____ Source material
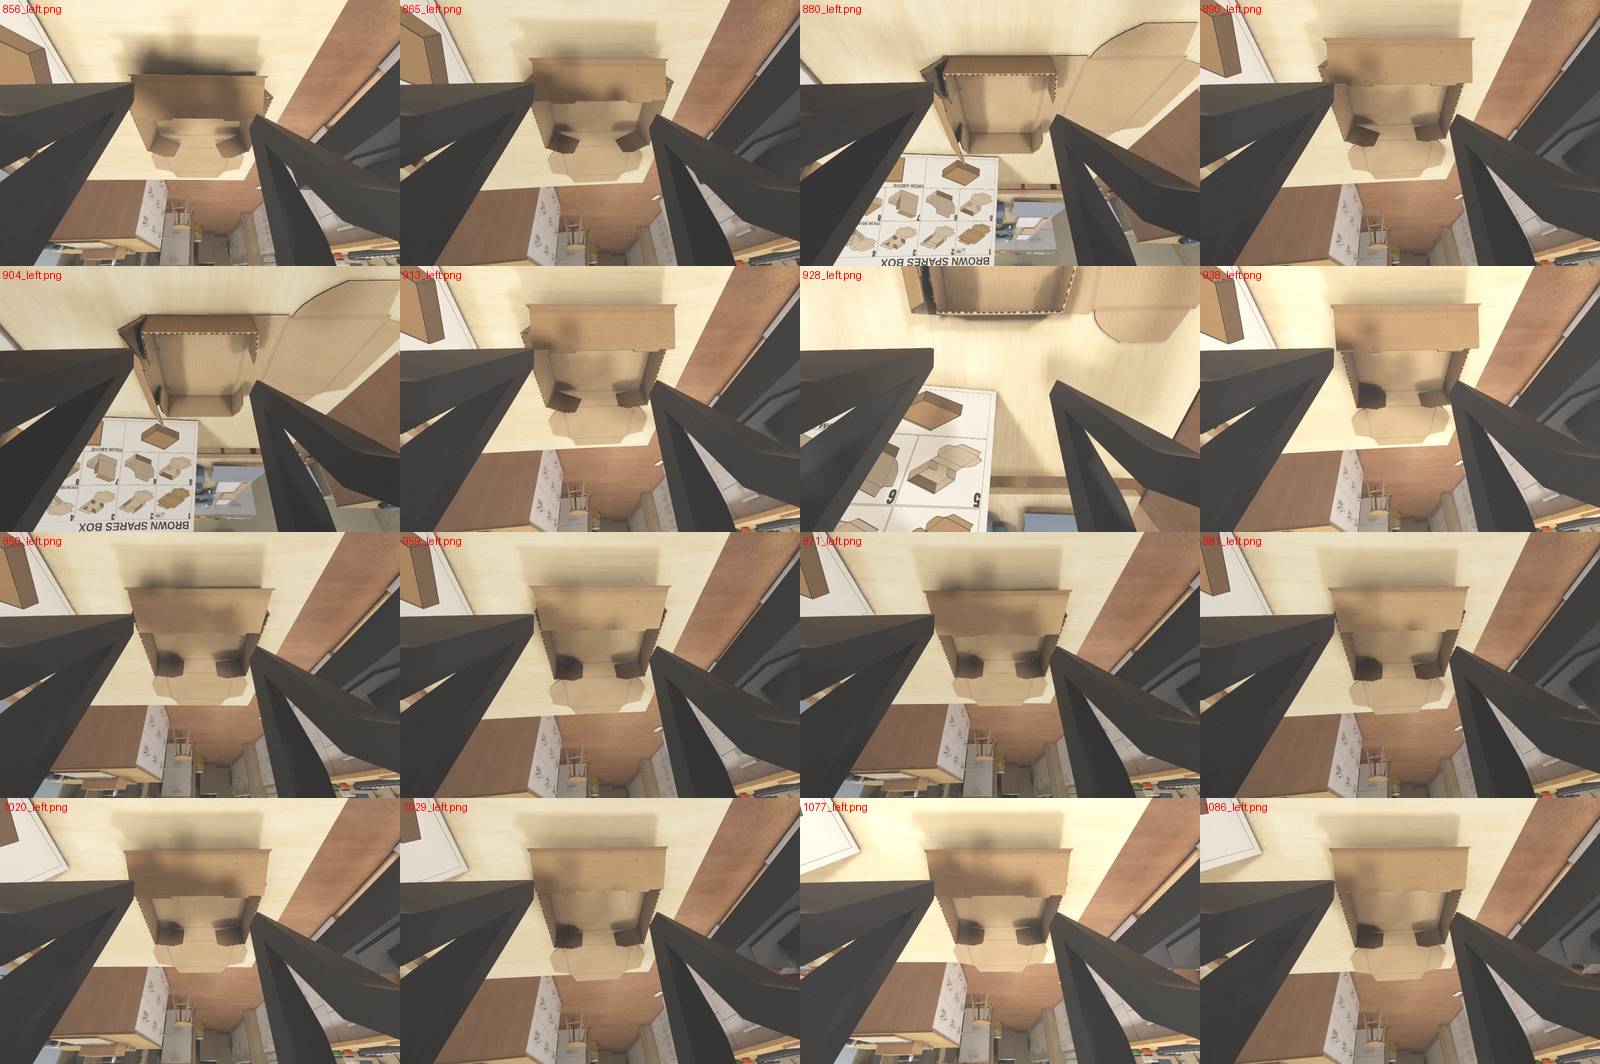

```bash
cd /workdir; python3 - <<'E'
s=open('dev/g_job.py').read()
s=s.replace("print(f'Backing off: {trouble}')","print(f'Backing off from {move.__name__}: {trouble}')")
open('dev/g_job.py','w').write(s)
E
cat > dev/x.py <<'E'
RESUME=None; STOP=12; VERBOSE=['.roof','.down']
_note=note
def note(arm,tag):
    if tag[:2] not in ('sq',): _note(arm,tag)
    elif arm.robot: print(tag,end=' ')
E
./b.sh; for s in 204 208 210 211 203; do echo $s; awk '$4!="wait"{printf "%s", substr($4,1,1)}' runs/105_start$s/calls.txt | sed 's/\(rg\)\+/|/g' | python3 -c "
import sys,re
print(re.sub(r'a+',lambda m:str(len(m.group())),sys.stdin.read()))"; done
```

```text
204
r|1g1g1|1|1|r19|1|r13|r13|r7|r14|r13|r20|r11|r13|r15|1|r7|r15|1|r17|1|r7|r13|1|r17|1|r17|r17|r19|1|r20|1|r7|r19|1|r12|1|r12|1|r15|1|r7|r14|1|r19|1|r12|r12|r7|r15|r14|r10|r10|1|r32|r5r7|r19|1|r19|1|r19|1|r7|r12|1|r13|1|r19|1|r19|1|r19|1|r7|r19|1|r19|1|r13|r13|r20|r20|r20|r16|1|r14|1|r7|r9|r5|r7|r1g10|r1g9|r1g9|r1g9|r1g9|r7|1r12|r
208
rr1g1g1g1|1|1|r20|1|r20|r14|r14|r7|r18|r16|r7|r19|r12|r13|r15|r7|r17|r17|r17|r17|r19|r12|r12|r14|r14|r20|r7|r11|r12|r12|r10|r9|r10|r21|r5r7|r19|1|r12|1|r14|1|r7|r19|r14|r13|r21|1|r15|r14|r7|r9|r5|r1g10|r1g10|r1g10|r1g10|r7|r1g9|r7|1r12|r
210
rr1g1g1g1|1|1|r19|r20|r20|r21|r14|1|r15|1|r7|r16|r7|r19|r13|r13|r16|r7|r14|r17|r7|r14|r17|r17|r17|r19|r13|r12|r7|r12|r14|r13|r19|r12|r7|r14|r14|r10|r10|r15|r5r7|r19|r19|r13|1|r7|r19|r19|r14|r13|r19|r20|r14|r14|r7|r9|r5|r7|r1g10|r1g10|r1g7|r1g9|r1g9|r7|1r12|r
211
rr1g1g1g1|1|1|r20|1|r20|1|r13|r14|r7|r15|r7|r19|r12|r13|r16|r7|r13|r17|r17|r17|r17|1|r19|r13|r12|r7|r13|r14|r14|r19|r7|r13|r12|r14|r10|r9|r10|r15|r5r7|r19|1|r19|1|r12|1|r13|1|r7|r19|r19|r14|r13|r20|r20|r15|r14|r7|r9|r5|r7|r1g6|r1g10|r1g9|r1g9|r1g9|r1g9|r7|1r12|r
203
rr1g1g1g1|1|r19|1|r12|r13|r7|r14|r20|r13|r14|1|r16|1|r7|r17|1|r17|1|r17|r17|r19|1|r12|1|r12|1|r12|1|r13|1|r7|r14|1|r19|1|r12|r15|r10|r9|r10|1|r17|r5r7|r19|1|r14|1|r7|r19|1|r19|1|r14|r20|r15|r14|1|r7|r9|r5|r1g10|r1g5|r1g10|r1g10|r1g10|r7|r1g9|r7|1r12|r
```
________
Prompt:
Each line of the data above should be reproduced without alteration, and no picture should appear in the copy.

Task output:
```bash
cd /workdir; python3 - <<'E'
s=open('dev/g_job.py').read()
s=s.replace("print(f'Backing off: {trouble}')","print(f'Backing off from {move.__name__}: {trouble}')")
open('dev/g_job.py','w').write(s)
E
cat > dev/x.py <<'E'
RESUME=None; STOP=12; VERBOSE=['.roof','.down']
_note=note
def note(arm,tag):
    if tag[:2] not in ('sq',): _note(arm,tag)
    elif arm.robot: print(tag,end=' ')
E
./b.sh; for s in 204 208 210 211 203; do echo $s; awk '$4!="wait"{printf "%s", substr($4,1,1)}' runs/105_start$s/calls.txt | sed 's/\(rg\)\+/|/g' | python3 -c "
import sys,re
print(re.sub(r'a+',lambda m:str(len(m.group())),sys.stdin.read()))"; done
```

```text
204
r|1g1g1|1|1|r19|1|r13|r13|r7|r14|r13|r20|r11|r13|r15|1|r7|r15|1|r17|1|r7|r13|1|r17|1|r17|r17|r19|1|r20|1|r7|r19|1|r12|1|r12|1|r15|1|r7|r14|1|r19|1|r12|r12|r7|r15|r14|r10|r10|1|r32|r5r7|r19|1|r19|1|r19|1|r7|r12|1|r13|1|r19|1|r19|1|r19|1|r7|r19|1|r19|1|r13|r13|r20|r20|r20|r16|1|r14|1|r7|r9|r5|r7|r1g10|r1g9|r1g9|r1g9|r1g9|r7|1r12|r
208
rr1g1g1g1|1|1|r20|1|r20|r14|r14|r7|r18|r16|r7|r19|r12|r13|r15|r7|r17|r17|r17|r17|r19|r12|r12|r14|r14|r20|r7|r11|r12|r12|r10|r9|r10|r21|r5r7|r19|1|r12|1|r14|1|r7|r19|r14|r13|r21|1|r15|r14|r7|r9|r5|r1g10|r1g10|r1g10|r1g10|r7|r1g9|r7|1r12|r
210
rr1g1g1g1|1|1|r19|r20|r20|r21|r14|1|r15|1|r7|r16|r7|r19|r13|r13|r16|r7|r14|r17|r7|r14|r17|r17|r17|r19|r13|r12|r7|r12|r14|r13|r19|r12|r7|r14|r14|r10|r10|r15|r5r7|r19|r19|r13|1|r7|r19|r19|r14|r13|r19|r20|r14|r14|r7|r9|r5|r7|r1g10|r1g10|r1g7|r1g9|r1g9|r7|1r12|r
211
rr1g1g1g1|1|1|r20|1|r20|1|r13|r14|r7|r15|r7|r19|r12|r13|r16|r7|r13|r17|r17|r17|r17|1|r19|r13|r12|r7|r13|r14|r14|r19|r7|r13|r12|r14|r10|r9|r10|r15|r5r7|r19|1|r19|1|r12|1|r13|1|r7|r19|r19|r14|r13|r20|r20|r15|r14|r7|r9|r5|r7|r1g6|r1g10|r1g9|r1g9|r1g9|r1g9|r7|1r12|r
203
rr1g1g1g1|1|r19|1|r12|r13|r7|r14|r20|r13|r14|1|r16|1|r7|r17|1|r17|1|r17|r17|r19|1|r12|1|r12|1|r12|1|r13|1|r7|r14|1|r19|1|r12|r15|r10|r9|r10|1|r17|r5r7|r19|1|r14|1|r7|r19|1|r19|1|r14|r20|r15|r14|1|r7|r9|r5|r1g10|r1g5|r1g10|r1g10|r1g10|r7|r1g9|r7|1r12|r
```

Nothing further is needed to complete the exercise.